At the time of this incident both Jack and his wife were city councilors in Toronto. They would have intimate knowledge of what is going on in their community. To believe for one second that this politician would walk into an establishment called The Velvet Touch Massage Parlour, and not know he was not in a legitimate RMT is not credible.

 

He was in an Asian R&T, and if he really didn't realize that, then he is too stupid to be our Prime Minister. Did he not know he was not being attended to by an RMT? Was the fact he couldn't bill the massage to his Insurance a big tip-off? Was the fact that he was naked, not a tip off that it might not be a different type of therapy?

 

And as for this being a political smear, nobody, including Layton himself is denying the authenticity of the police report. It isn't a smear if it is the truth.

 

The hypocrisy of this, is what upsets me. He got caught, so I would have more respect for him if he admitted what went on. But no, lets deflect it by looking for who leaked the information.
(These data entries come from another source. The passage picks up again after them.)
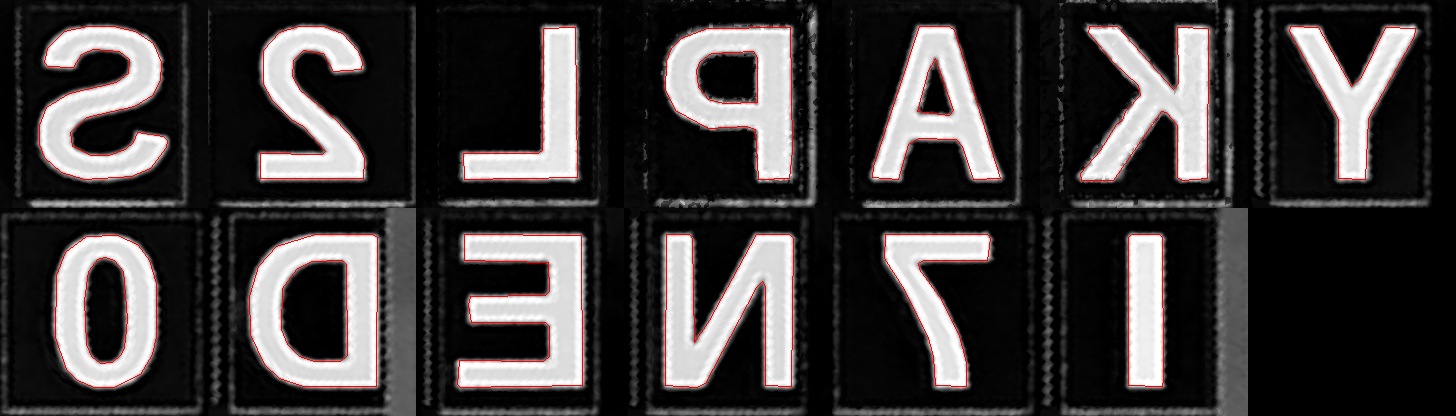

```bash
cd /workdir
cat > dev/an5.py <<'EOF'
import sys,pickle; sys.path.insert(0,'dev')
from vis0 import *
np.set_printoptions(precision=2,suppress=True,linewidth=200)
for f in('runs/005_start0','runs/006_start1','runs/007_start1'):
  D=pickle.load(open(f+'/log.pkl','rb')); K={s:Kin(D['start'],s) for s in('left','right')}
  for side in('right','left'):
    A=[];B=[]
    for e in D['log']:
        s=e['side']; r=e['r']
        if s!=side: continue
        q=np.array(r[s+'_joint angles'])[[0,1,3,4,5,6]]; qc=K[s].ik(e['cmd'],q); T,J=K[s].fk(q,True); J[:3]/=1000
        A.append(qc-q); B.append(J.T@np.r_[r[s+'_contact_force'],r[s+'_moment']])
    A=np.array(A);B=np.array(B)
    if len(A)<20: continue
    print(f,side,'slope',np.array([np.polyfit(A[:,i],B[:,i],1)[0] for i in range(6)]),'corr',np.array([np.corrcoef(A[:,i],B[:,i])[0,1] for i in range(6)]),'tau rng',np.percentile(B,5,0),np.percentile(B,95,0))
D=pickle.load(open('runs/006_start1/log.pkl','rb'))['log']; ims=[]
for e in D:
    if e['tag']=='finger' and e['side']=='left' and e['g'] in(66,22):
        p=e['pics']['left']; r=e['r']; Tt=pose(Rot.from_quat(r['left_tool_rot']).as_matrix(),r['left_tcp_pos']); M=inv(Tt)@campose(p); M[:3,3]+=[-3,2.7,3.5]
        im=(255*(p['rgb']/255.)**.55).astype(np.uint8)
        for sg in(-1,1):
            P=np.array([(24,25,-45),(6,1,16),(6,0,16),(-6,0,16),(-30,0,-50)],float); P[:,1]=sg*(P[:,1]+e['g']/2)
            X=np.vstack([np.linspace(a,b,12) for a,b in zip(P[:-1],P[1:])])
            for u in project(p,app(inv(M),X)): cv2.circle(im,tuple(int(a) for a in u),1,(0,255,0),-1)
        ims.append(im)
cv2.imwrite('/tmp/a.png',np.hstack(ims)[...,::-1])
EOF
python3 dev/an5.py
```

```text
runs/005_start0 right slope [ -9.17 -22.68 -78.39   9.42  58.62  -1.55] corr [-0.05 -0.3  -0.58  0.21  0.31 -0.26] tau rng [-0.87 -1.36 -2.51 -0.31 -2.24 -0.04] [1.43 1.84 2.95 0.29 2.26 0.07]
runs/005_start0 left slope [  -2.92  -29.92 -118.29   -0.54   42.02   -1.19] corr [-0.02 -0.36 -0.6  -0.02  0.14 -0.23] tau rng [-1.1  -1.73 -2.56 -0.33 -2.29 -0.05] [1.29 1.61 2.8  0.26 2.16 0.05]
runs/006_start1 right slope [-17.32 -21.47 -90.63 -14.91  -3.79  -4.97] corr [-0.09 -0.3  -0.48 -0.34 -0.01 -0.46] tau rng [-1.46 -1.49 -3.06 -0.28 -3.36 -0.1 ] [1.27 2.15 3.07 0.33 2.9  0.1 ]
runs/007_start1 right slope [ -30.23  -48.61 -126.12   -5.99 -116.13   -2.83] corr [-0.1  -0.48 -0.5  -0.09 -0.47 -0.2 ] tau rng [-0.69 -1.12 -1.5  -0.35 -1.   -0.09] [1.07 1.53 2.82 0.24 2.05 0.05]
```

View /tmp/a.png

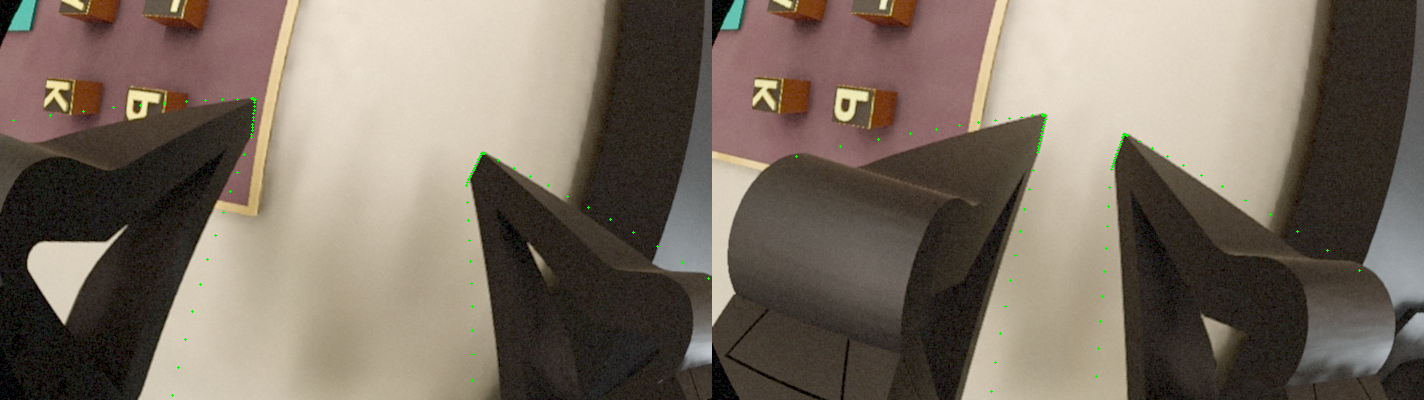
Funny he had no qualms about using leaked official documents a few weeks ago, when the AG's report was leaked.

 

What bothers me more is that this appears to be an "Asian" R&T, and although many are legitimate, many of them are involved in human trafficking. That is an issue that all of us here should be concerned with.

 

As for this being a political smear, nobody, including Layton himself is denying the accuracy of the police report. It is not a smear if it is the truth.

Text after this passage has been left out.